This week’s developments highlight how fintech is evolving across multiple fronts. Mastercard is expanding into stablecoin infrastructure through a $1.8 billion acquisition. GCash is embedding AI directly into its e-wallet experience. Alkami is seeing insider buying as its digital banking platform continues to grow. PayJoy is being recognized for scaling credit access across emerging markets. And Kalshi is attracting new capital as it builds out its prediction market platform.
Together, these updates reflect continued movement across payments, lending, digital banking, and new financial models.
1) Insiders Move Back Into Alkami as Digital Banking Growth Holds
Alkami Technology is seeing renewed confidence from insiders after a sharp decline in its share price over the past year. General Atlantic, the company’s largest institutional shareholder, purchased around $60 million in shares in March, with additional buying from a company director.
The activity comes as Alkami continues to grow its core digital banking platform business. Annual recurring revenue reached $480 million in 2025, up 35% year over year, while churn remained below 1%, reflecting strong retention among banks and credit unions using its software.
The company remains unprofitable, reporting a $48 million net loss for the year, but its use of predictive AI and data analytics to anticipate customer needs continues to position it as a key player in digital banking infrastructure.
2) Mastercard to Acquire Stablecoin Infrastructure Firm BVNK in $1.8 Billion Deal
Mastercard has announced a definitive agreement to acquire stablecoin start-up BVNK in a deal valued at up to $1.8 billion, including $300 million in contingent payments. The transaction is expected to close before the end of the year, subject to regulatory approval.
BVNK is a UK-based payments infrastructure provider that enables enterprises to integrate stablecoins and blockchain rails into existing financial operations. The company operates in more than 130 countries and holds regulatory approvals including access to the SEPA payments scheme and an EU Crypto-Asset Service Provider licence.
Mastercard said the acquisition will support a digital asset- and chain-agnostic approach, allowing customers to access different payment solutions without being tied to a single ecosystem, as it expands its strategy in stablecoin and on-chain payments.
3) PayJoy Named Consumer BNPL Platform of the Year for Expanding Credit Access
PayJoy has been named “Consumer BNPL Platform of the Year” at the 10th annual FinTech Breakthrough Awards, which received more than 4,500 nominations globally. The recognition highlights the company’s work in expanding credit access to underserved consumers across emerging markets.
The company operates in nine countries, including Mexico, Brazil, South Africa, and the Philippines, offering point-of-sale financing and card products designed for first-time borrowers. Its technology uses machine learning, data science, and anti-fraud AI to support responsible lending.

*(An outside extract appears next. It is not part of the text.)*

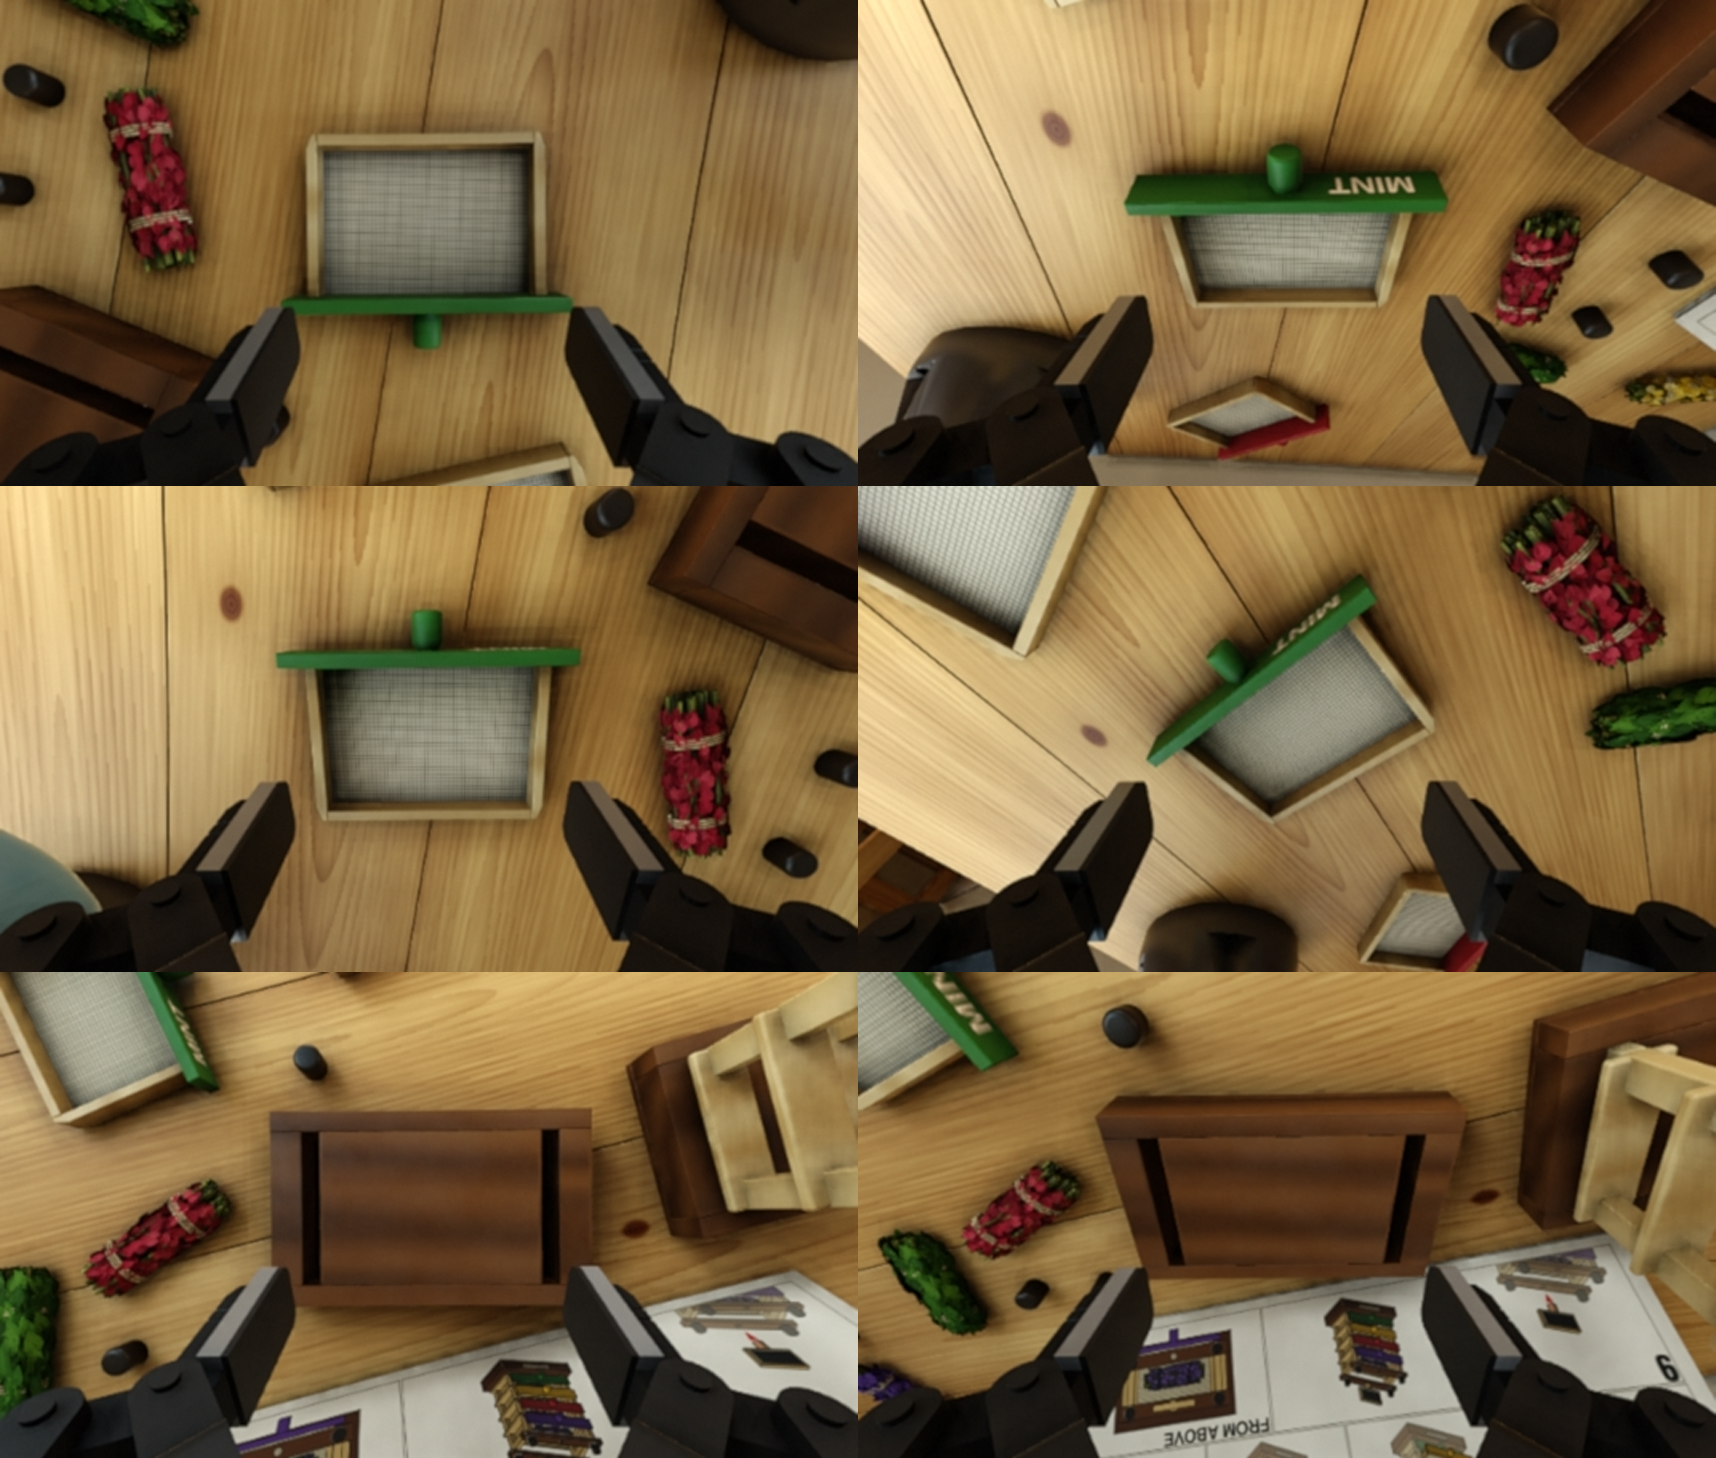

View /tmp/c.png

PayJoy has financed more than $3.5 billion in loans to over 19 million people as it continues to scale credit access in regions where traditional financial infrastructure remains limited.
4) GCash Launches AI Financial Coach Inside E-Wallet
GCash has introduced an artificial intelligence–powered financial coach embedded directly within its e-wallet, marking the first such feature of its kind in the Philippines. The tool, called Pera Coach, was developed with support from Microsoft and is designed to deliver personalized financial guidance to users.
Pera Coach responds to prompts related to financial goals, budgeting, and risk preferences, providing tailored recommendations in English and multiple local languages. The feature is integrated within the GCash app, allowing users to access financial education alongside existing services such as savings and investments.
The launch comes as financial literacy remains limited across the country, with a central bank survey showing that only 2% of Filipino adults could correctly answer basic financial literacy questions.
5) Kalshi Reaches $22 Billion Valuation Following $1 Billion Raise
Kalshi has reportedly raised around $1 billion in new funding, bringing its valuation to $22 billion, according to sources familiar with the matter. The round was led by Coatue Management.
The company operates a prediction market platform where users can trade on the outcomes of real-world events, including sports and elections. Founded in 2018, Kalshi has positioned prediction markets as a tradable asset class.
The funding is expected to support customer growth, expand brokerage integrations, and broaden its product offerings as the platform continues to scale.